Thomas James spent little of his life in Missouri, but he significantly influenced the state. With a strong background in iron making, he largely financed and organized the Maramec Iron Works during the 1820s. He and his partner, Samuel Massey, opened south-central Missouri to increased settlement. The ironworks supplied needed material for the growth of industries in St. Louis and the eastern United States. Historian James D. Norris summarized the importance of James’s contribution: “The Maramec Iron Works, as the first successful large-scale foundry west of the Mississippi River, proved that high profits were to be made from the exploitation of Missouri’s iron and timber resources, and it encouraged other entrepreneurs to invest in the state’s developing economy.”
Born on November 5, 1776, Thomas James came from a family of experienced iron makers. His father died at sea in the winter of 1784–1785, and James went to live with his grandparents in Jefferson County, Virginia. He later lived with an uncle on his mother’s side of the family in Harpers Ferry, Virginia, and attended Charlestown Academy. He moved to Chillicothe, Ohio, in 1798 and engaged in a variety of commercial activities. He and John McCoy traded for furs and ginseng and marketed them in Asia through a New Orleans agent. Later, the partners slaughtered, pickled, and packed hogs for resale in the West Indies. James opened a store to sell iron products and invested in the Scioto Salt Works, controlling a readily available supply of the necessity. He sold the works when competition began to cut into profits. He also invested in a number of iron furnaces to secure a certain supply for his iron store. He owned an interest in the Brush Creek Furnace, the Marble Furnace, the Buckhorn Furnace, and Rapid Forge, all in Ohio. James took an active role in managing these facilities and “rapidly accumulated a sizable capital resource base.” By the mid-1820s he had become one of the wealthiest men in Ohio, with a sizable interest in both of Chillicothe’s banks. Norris described James as the embodiment of the entrepreneur: a risk-taker who exploited opportunities for their potential profits.
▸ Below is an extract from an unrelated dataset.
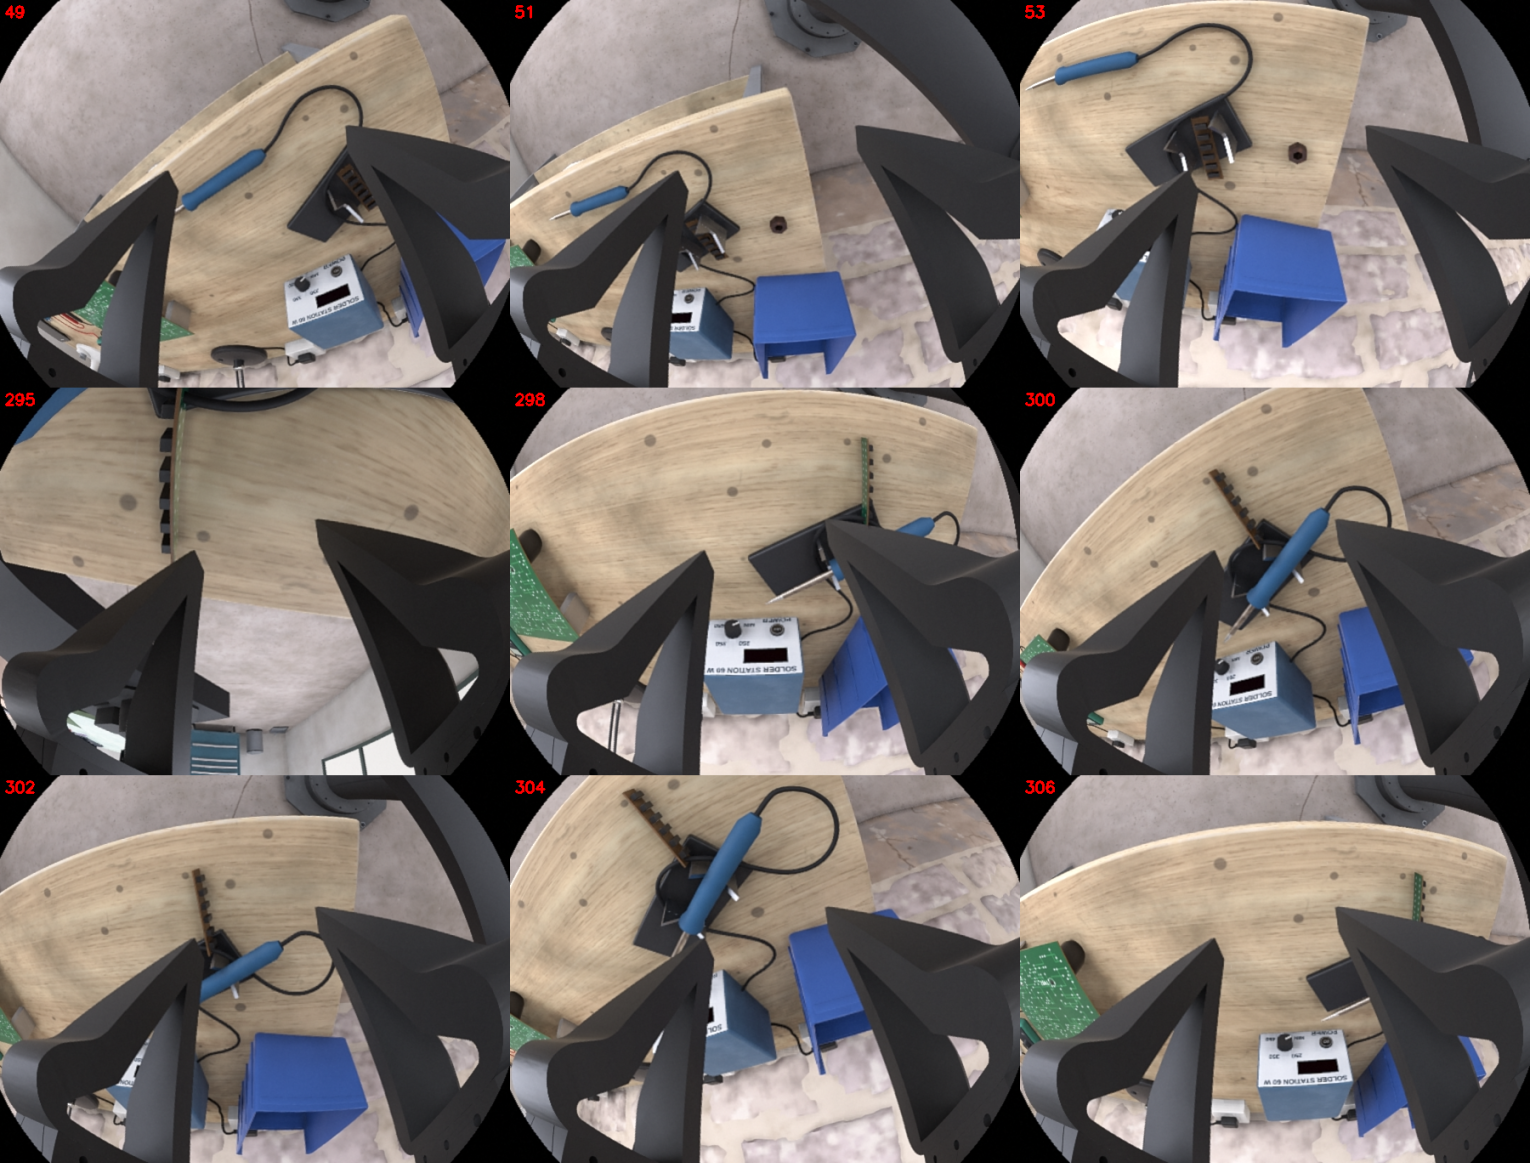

James and Massey arrived in Missouri in 1826, traveling to Maramec Spring. They immediately grasped the possibilities offered by this impressive source of waterpower, the readily available ore, flux, and timber, plus the stone needed to build the furnace and to make iron. James and Massey formed a partnership that called for James to invest the bulk of the money, with Massey supplying the remainder and providing the day-to-day management of the operation. Massey received $600 per year as salary and one-third of the profits. To build the works, they transported a large community of skilled artisans some six hundred miles from Ohio to the Missouri wilderness in what is now eastern Phelps County. They purchased the initial land at the federal land office in Jackson, Missouri, and within a decade owned more than ten thousand acres. Workmen completed the furnace in 1829. An estimated seven hundred skilled artisans came to the area to work in the ironworks. James and Massey also owned and hired enslaved men to do a variety of tasks. They came from as far away as Columbia, Fulton, and Fayette, Missouri.
Massey managed the works until he sold his interest in 1847 to Thomas. Thomas’s son, William, became the manager in that year and continued to operate Maramec Iron Works until August 1875. He also built the Ozark Iron Works some miles away in Phelps County, but economic difficulties caused the closure of both operations and bankruptcy for William James in December 1877. Thomas James never saw the demise of his Missouri investment. He died on June 14, 1856.
James, Lucy Wortham. Papers (C0001). State Historical Society of Missouri, Columbia.
James and Dun Papers. Ross County Historical Society, Chillicothe, Ohio.
Norris, James D. Frontier Iron: The Maramec Iron Works, 1826–1876. Madison: State Historical Society of Wisconsin, 1964.